Despite Lulu’s temper, Briggs agrees to drive her down the Pacific Coast from Joint Base Lewis–McChord in Washington to the funeral in Arizona. The unlikely pair head out on an eventful road trip, one that may lead to redemption for both.
“Dog” is a low-key man and his dog movie that quietly examines the after effects of trauma and the healing power of companionship and respect. As the miles tick by, Briggs comes to understand the shared bond between man and dog. Both are figuring out life outside the war zones that were their homes for many years, and both are forever marked by the experience. As their relationship deepens, it’s clear the key to their recovery is mutual TLC.
The movie takes some strange detours along the way—like a long sequence where Briggs pretends to be blind to get a fancy hotel suite or an odd encounter with a cannabis farmer who believes Briggs is an assassin—but the beating heart of the movie is the relationship between man and dog.

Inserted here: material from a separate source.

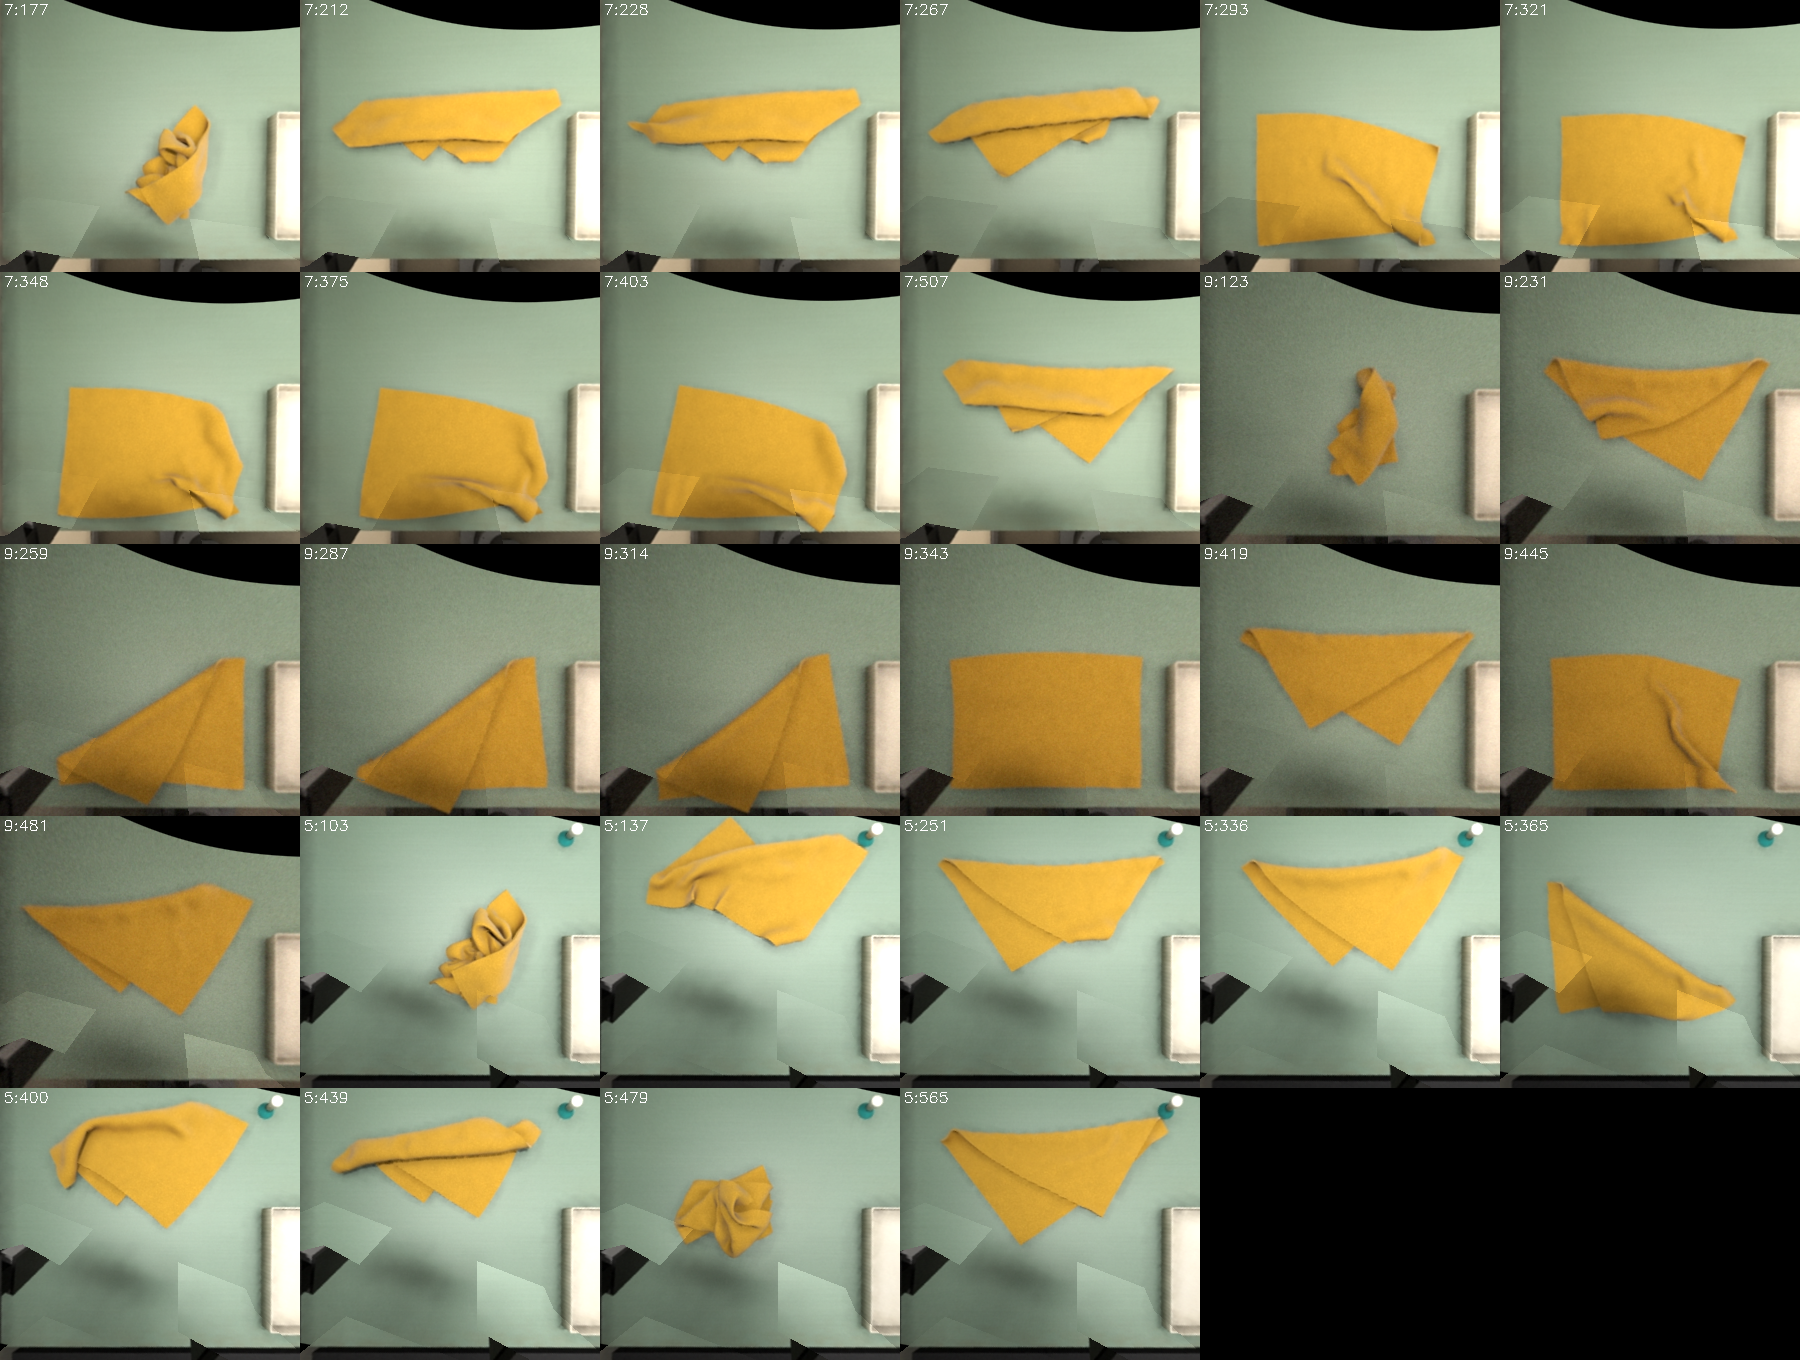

Tatum brings his likeable self to a character who isn’t always likeable. The film places Briggs is comedic and dramatic situations, which gives the movie an uneven tone—there are some “ruff” spots—but Tatum levels the field, providing continuity between the film’s goofy and gallant moments. Most importantly, he shares great chemistry with Lulu, who is actually played by three different canine actors. Tatum and co-director Reid Carolin make sure to include lots of close-ups of the Lulu’s soulful eyes, and in those scenes Tatum’s warmth shines through.
“Dog” is not a movie that teaches a lot of new tricks to the dog or to the audience but it does end on an emotional note with a welcome, if well-worn message, of the healing power of companionship.